Wednesday was complimented on the green hair
Oct. 15th, 2025 07:19 pm![[personal profile]](https://www.dreamwidth.org/img/silk/identity/user.png)
What I read
Finished Queer Cambridge and the author is very aware that it is a microhistory of a very particular group of gay (if one can define them thus over the several generations in question) men in a very specific place, who had a considerable amount of privilege and protection, even if that was sometimes just 'we do not discuss these matters' and look away. And that not all of them were particularly nice (some of them sound horrid) and also the awareness of how being a lovely young bloke of the disposition could accrue valuable patronage (in a way that has never been open to women) - this was so much so with Dadie Rylands. Of interest, well-done, pretty well-researched but I picked up on what I thought was skipping over something I Haz Knowinz about, and which when I went back and checked my notes, yes, there WAS a connection, hah.
Then on to Rachel Ferguson, Alas, Poor Lady (1937), which is part of that cycle of novels of that period of The Horrors of the Victorian Ladies Who Failed To Marry and the lurking fate of being a Distressed Gentlewoman.
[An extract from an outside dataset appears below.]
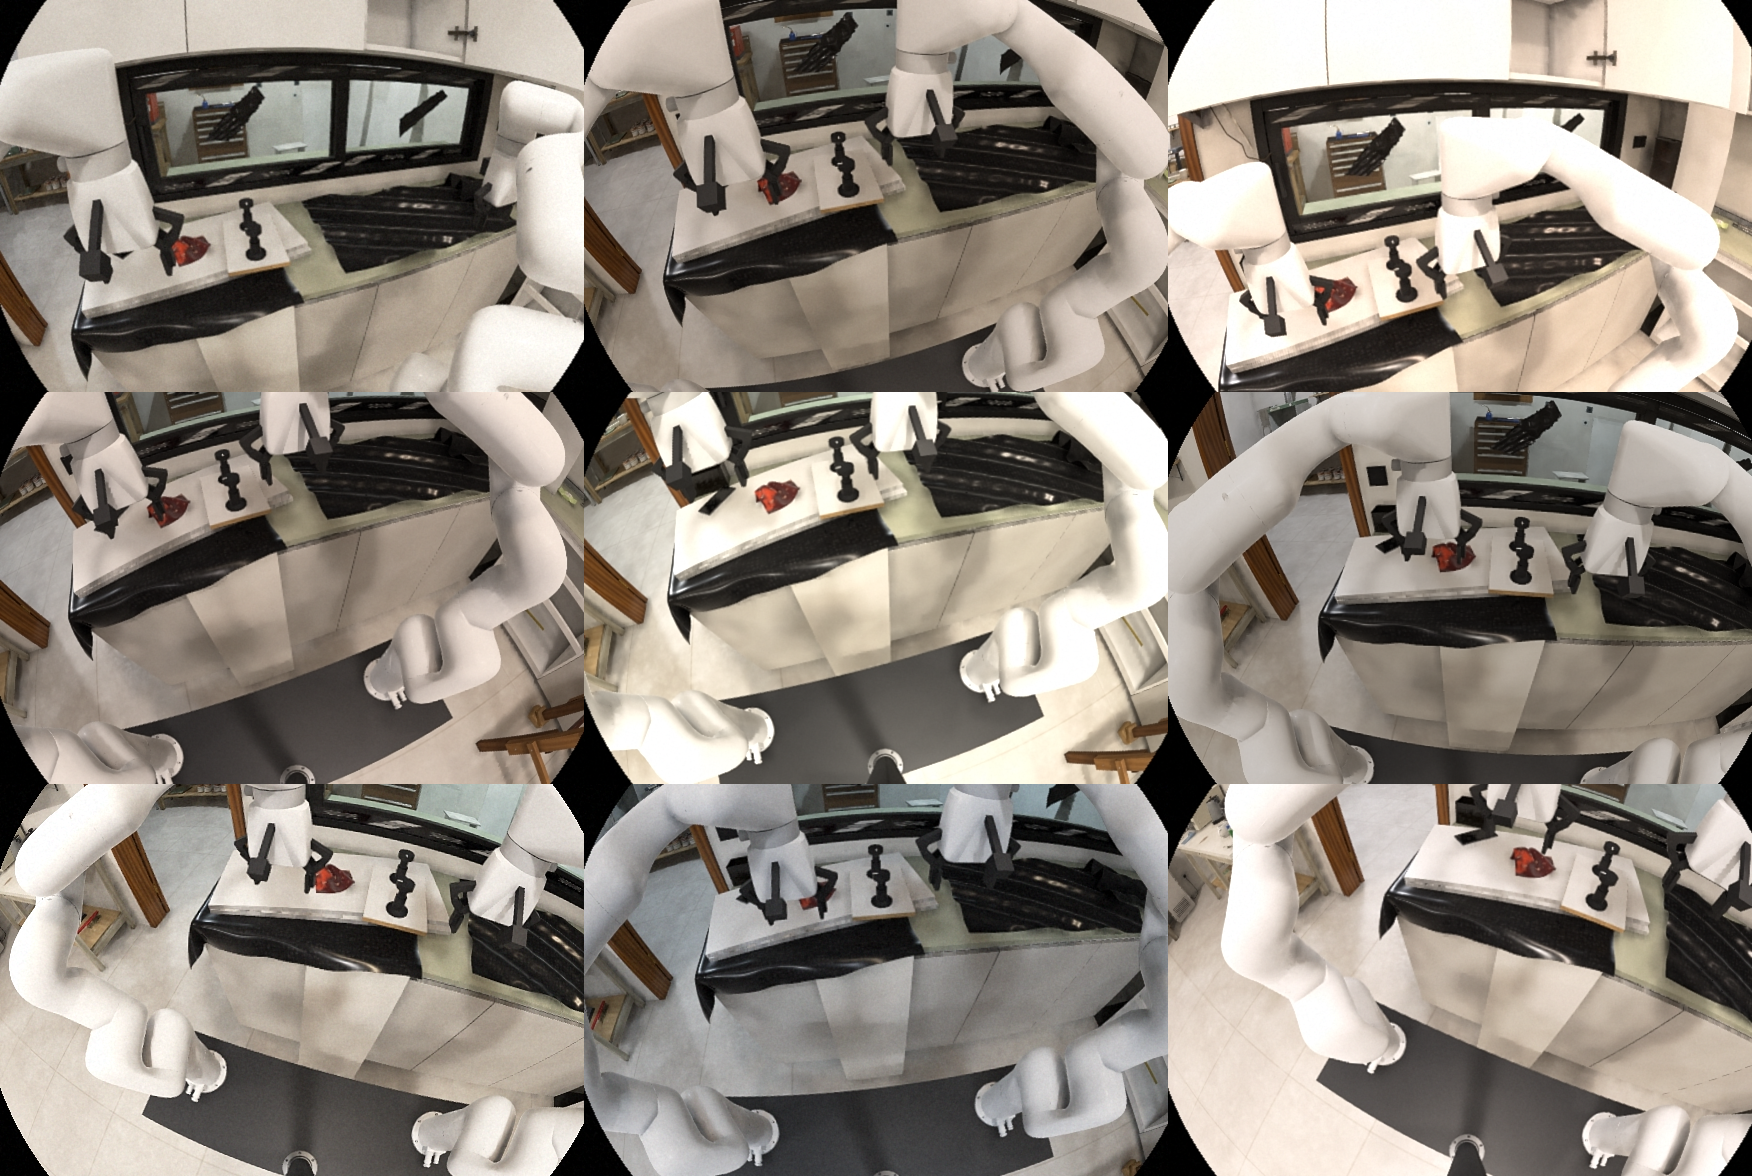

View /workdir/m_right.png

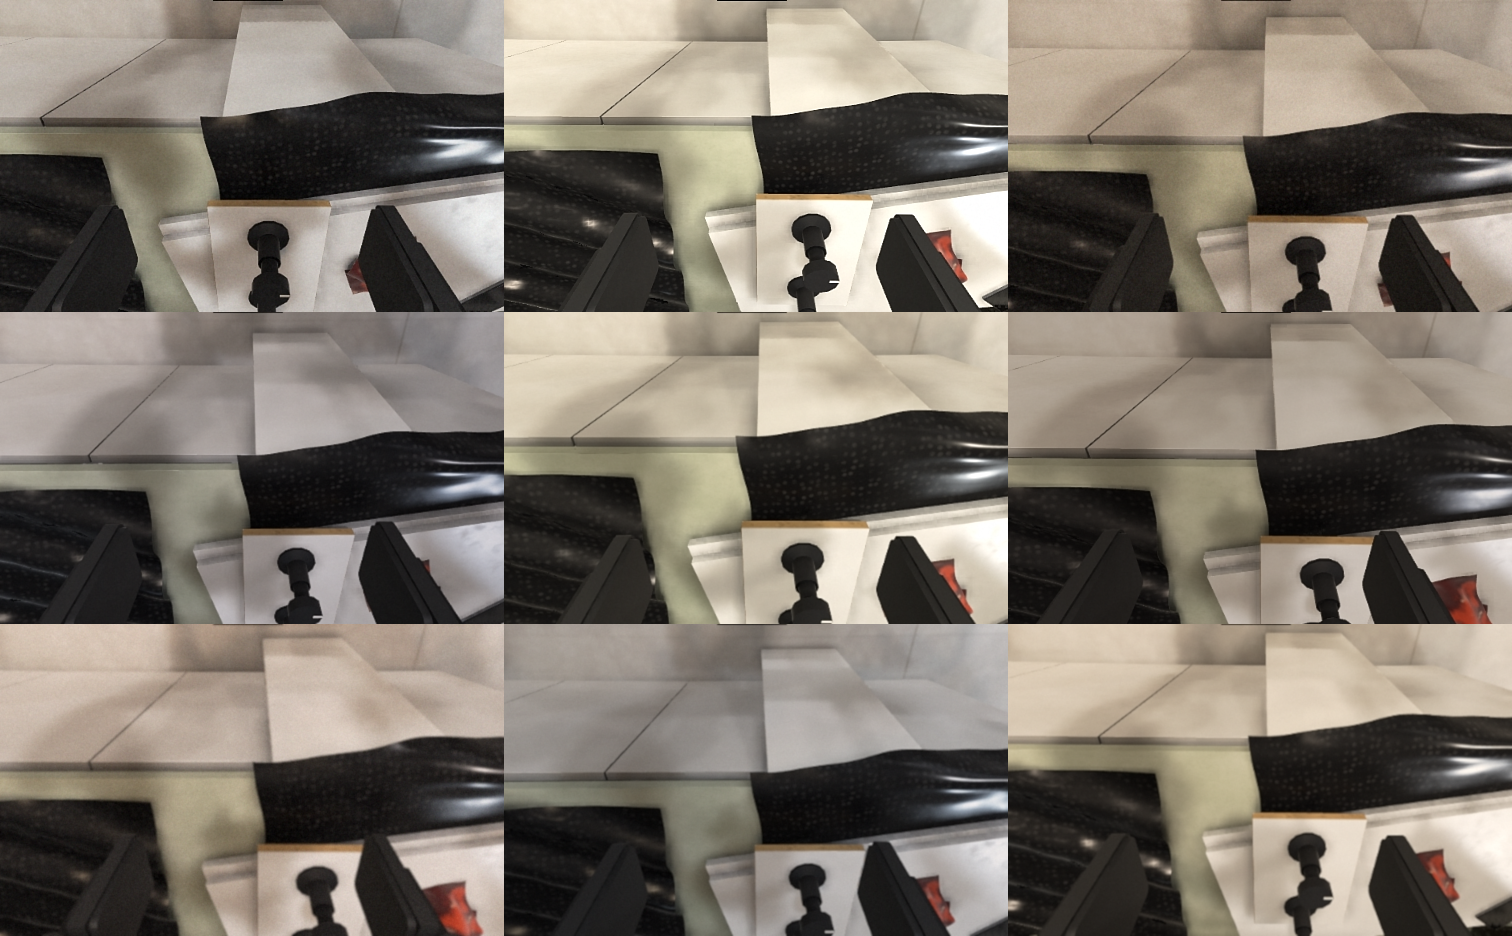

It's pretty much downhill all the way - the parents are pretty hopeless in both preparing their daughters for life and actually providing for them, and then there is all the Burden of Historical Events. Ferguson is no Delafield, alas, though on the other hand this lacked the sheer excruciation of Consequences or Thank Heaven Fasting I suppose.
On the go
Some while ago somebody somewhere was mentioning the novels of Susan Howatch and I can't remember if they were specifically name-checking The Wheel of Fortune, but anyway, brought that to my mind as the one which is doing a story based on the late Plantagenets/rise of the House of Lancaster so I picked up the ebook.
This was what had me thinking of the Starkadders. In fact looking back though it is years since I read any of her books - it's a while since I even read the more recent spiritual-angst + sex ones - they tended to involve intricate and lurid family dynamics based on some historical avatar + family estate. Come on down, Flora Poste!
(Also, book for review that I have been longing to get to for months while I did the interminable essay review.)
Up next
Gosh, that's long, though. However, still have several birthday books, plus, latest Literary Review.